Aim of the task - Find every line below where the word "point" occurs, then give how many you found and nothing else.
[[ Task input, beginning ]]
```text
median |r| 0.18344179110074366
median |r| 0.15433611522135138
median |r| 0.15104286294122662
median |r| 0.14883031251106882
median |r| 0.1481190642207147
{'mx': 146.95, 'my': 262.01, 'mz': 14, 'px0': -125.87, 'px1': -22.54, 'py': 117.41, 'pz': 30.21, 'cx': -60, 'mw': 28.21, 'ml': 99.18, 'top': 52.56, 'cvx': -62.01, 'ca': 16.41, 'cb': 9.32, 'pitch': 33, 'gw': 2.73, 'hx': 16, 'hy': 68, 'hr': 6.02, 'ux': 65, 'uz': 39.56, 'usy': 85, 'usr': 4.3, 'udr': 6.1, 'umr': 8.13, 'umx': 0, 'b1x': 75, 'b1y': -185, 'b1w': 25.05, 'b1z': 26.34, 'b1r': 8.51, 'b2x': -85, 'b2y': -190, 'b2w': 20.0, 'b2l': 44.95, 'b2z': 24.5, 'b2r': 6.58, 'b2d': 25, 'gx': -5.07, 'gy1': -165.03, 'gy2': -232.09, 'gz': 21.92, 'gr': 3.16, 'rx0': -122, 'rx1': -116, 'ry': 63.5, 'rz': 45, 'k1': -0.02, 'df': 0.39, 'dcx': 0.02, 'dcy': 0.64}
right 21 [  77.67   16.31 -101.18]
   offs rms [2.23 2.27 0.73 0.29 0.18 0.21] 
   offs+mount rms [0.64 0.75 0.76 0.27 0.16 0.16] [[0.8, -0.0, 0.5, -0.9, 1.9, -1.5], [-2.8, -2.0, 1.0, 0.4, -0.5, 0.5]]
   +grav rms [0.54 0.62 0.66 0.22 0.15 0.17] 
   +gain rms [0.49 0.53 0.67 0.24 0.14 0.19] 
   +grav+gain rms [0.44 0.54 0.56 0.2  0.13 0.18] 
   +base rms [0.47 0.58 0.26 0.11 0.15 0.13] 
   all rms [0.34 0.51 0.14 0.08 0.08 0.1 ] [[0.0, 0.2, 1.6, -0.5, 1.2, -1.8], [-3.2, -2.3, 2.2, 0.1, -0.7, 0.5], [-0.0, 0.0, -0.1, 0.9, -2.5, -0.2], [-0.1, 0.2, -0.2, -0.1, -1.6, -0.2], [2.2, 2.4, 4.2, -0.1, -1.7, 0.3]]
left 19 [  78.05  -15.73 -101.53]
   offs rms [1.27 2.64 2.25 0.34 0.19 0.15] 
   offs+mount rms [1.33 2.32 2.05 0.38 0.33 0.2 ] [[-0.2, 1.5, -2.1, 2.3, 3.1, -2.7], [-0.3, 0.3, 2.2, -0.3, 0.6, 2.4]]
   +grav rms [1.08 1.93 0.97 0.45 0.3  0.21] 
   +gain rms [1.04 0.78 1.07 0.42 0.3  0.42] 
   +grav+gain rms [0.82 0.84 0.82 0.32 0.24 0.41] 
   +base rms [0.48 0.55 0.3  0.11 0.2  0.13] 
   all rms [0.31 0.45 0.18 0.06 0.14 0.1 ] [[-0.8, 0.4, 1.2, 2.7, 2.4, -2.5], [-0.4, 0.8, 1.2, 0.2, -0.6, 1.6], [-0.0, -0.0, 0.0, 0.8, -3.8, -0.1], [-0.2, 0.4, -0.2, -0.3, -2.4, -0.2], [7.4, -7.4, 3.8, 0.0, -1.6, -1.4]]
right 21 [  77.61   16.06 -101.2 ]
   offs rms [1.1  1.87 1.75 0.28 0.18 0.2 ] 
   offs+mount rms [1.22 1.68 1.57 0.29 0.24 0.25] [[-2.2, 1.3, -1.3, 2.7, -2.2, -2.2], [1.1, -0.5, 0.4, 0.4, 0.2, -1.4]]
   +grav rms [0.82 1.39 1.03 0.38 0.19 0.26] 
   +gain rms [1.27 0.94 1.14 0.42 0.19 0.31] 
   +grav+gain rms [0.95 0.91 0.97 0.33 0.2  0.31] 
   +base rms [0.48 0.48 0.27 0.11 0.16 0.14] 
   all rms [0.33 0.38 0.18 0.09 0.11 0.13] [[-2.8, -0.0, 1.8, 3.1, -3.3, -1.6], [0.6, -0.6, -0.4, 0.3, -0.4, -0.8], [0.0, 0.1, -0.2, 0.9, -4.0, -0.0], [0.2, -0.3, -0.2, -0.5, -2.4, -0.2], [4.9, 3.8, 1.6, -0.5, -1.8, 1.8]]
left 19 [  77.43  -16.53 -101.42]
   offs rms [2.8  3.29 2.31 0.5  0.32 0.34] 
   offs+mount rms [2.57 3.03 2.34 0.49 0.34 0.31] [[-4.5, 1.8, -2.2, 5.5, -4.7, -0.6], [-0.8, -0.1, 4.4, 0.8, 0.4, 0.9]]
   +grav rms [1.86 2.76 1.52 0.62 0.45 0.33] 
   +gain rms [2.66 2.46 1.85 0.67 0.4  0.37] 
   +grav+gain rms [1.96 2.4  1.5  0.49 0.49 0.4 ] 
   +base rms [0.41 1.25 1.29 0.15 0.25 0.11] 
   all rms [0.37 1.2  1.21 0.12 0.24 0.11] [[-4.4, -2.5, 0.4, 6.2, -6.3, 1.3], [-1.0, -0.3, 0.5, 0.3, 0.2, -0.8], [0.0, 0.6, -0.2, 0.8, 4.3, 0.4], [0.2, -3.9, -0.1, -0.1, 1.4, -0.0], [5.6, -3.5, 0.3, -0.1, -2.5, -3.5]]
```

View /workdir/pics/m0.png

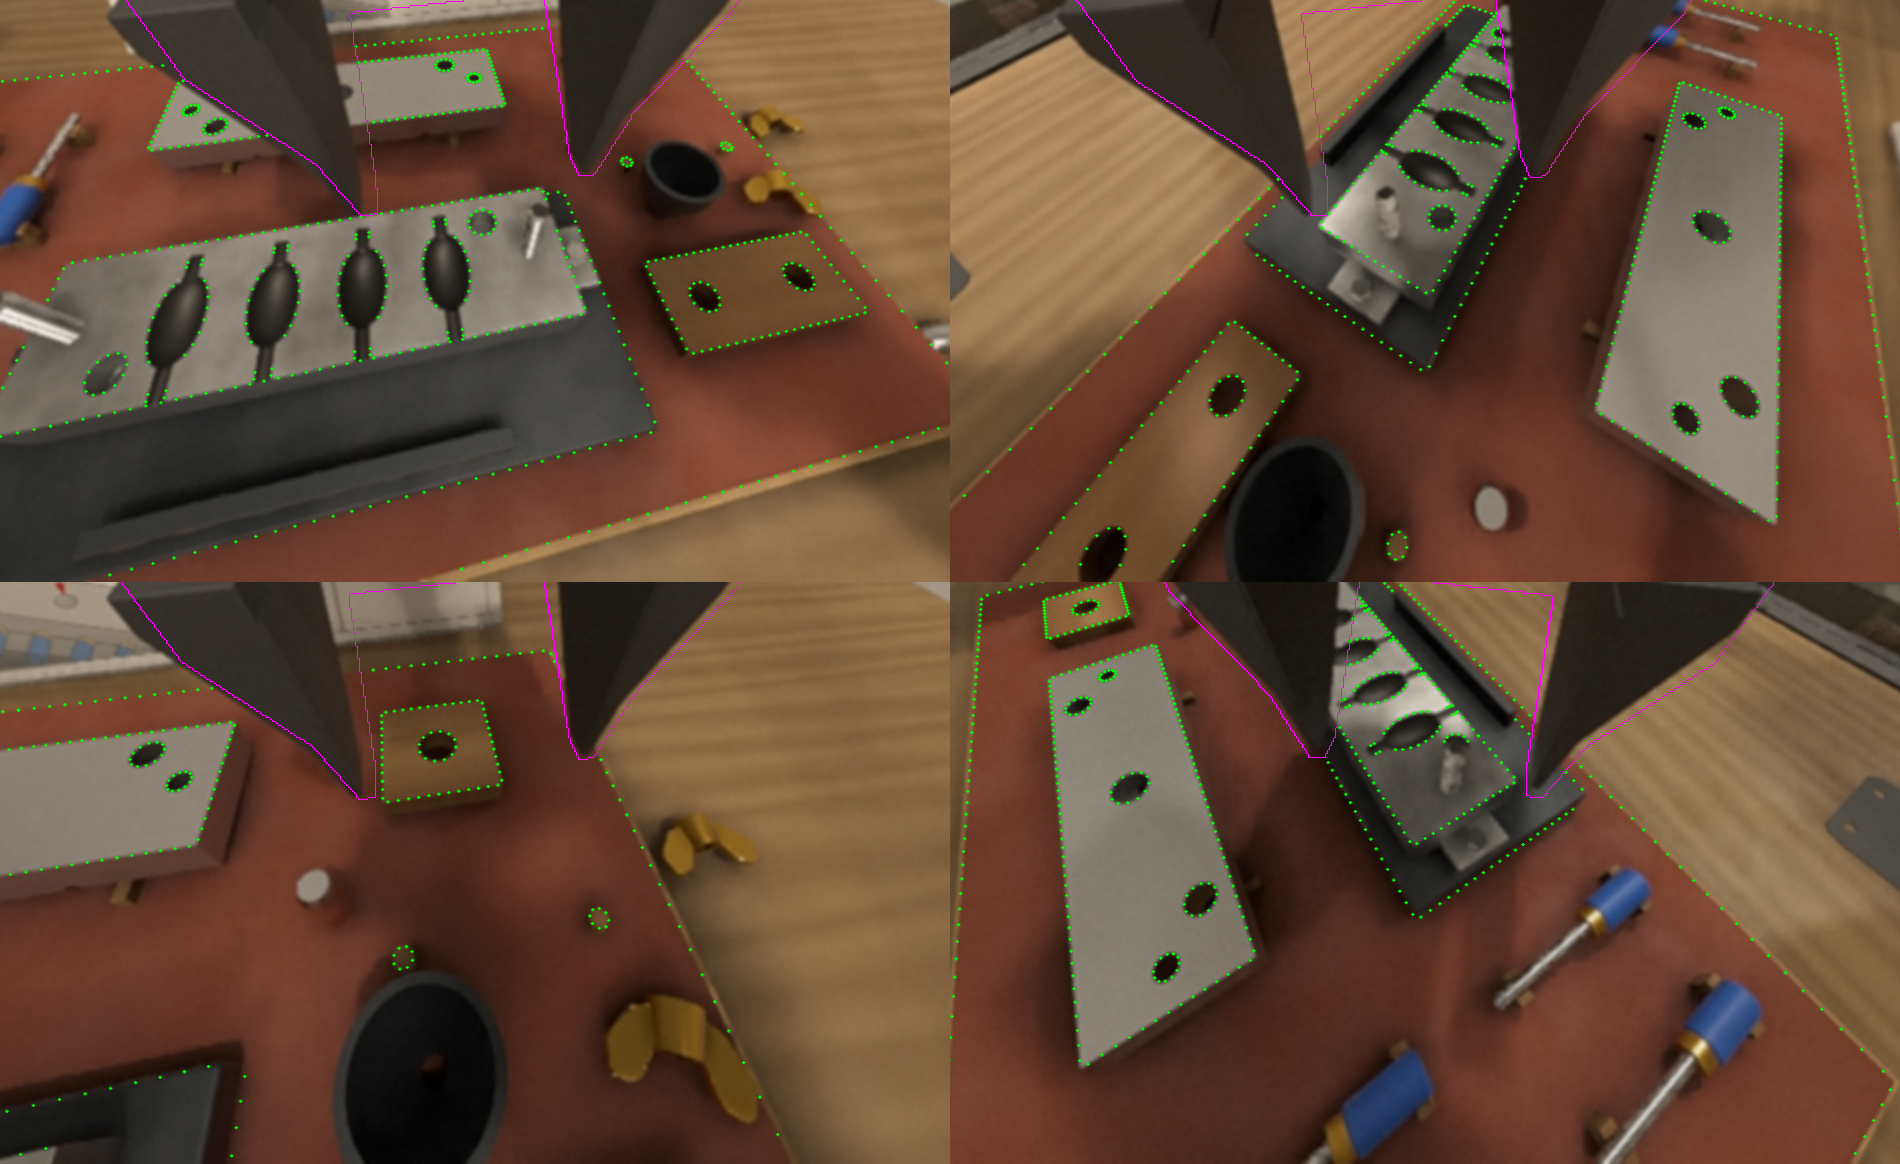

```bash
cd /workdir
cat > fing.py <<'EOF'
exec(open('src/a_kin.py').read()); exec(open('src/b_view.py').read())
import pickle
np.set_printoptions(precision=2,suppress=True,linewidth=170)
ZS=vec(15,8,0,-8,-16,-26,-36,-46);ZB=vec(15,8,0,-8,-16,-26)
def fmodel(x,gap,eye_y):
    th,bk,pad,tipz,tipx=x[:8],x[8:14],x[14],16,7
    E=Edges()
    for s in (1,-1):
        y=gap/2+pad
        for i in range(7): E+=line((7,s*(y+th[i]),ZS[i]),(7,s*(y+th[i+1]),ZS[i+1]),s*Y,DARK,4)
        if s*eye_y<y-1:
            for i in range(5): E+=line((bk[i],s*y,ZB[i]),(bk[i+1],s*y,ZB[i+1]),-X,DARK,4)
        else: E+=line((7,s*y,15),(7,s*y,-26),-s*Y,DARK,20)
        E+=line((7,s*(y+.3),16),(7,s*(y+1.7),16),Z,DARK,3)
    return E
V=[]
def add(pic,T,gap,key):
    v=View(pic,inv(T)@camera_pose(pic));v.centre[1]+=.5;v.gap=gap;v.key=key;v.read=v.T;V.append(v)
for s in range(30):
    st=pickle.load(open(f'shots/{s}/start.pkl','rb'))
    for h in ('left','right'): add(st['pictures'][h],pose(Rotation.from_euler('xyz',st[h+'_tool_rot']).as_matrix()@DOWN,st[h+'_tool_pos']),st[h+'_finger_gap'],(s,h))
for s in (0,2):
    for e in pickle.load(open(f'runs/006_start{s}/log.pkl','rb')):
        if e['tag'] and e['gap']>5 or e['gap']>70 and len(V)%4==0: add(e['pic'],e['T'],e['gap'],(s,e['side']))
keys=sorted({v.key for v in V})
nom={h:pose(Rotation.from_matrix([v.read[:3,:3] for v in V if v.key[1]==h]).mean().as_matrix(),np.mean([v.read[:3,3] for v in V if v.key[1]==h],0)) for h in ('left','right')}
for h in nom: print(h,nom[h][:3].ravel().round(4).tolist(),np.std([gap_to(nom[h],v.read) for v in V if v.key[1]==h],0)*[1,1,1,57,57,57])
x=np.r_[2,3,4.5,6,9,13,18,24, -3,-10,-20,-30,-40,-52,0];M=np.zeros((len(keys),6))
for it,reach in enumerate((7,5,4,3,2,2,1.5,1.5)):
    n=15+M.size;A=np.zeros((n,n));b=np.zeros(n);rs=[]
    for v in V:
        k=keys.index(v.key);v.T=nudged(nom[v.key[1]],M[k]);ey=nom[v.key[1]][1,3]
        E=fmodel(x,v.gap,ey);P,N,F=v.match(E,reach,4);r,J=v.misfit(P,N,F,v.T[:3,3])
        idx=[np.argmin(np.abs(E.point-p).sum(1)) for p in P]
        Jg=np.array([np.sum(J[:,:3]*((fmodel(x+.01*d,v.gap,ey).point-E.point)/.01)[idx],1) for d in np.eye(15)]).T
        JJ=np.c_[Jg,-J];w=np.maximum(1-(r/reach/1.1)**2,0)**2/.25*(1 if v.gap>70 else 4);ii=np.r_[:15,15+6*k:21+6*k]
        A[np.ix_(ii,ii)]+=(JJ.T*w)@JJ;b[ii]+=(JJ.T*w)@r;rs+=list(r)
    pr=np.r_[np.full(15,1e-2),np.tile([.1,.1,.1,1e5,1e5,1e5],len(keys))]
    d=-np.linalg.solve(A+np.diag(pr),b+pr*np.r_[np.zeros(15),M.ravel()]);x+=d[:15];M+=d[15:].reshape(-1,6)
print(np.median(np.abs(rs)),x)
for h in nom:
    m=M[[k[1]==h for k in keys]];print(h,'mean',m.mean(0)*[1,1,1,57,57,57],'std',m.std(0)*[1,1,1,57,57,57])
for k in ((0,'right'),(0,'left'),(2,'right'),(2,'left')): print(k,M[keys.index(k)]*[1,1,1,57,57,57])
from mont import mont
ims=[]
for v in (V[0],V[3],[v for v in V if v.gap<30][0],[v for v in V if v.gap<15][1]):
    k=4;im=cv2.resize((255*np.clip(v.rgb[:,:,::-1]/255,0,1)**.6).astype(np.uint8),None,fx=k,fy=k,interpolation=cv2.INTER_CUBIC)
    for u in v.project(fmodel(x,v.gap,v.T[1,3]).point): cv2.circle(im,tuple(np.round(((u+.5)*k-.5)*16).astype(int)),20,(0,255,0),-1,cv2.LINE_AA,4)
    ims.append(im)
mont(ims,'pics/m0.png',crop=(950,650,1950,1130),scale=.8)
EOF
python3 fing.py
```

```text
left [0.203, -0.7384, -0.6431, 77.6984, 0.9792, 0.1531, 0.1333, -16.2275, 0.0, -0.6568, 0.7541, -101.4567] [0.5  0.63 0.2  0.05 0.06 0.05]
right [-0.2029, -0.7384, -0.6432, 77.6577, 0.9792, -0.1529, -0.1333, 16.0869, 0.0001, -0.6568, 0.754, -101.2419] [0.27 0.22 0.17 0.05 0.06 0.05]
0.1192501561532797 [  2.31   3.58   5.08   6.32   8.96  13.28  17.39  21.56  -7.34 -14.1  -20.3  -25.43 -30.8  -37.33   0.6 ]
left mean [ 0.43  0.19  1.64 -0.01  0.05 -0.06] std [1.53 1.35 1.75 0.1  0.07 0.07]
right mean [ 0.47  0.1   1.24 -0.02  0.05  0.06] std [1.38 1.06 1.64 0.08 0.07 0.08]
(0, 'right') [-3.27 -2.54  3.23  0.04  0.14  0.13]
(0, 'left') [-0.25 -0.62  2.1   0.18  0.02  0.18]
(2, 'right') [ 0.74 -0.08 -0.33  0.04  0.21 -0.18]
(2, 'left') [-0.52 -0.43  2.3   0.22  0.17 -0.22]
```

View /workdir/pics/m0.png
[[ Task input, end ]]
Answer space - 3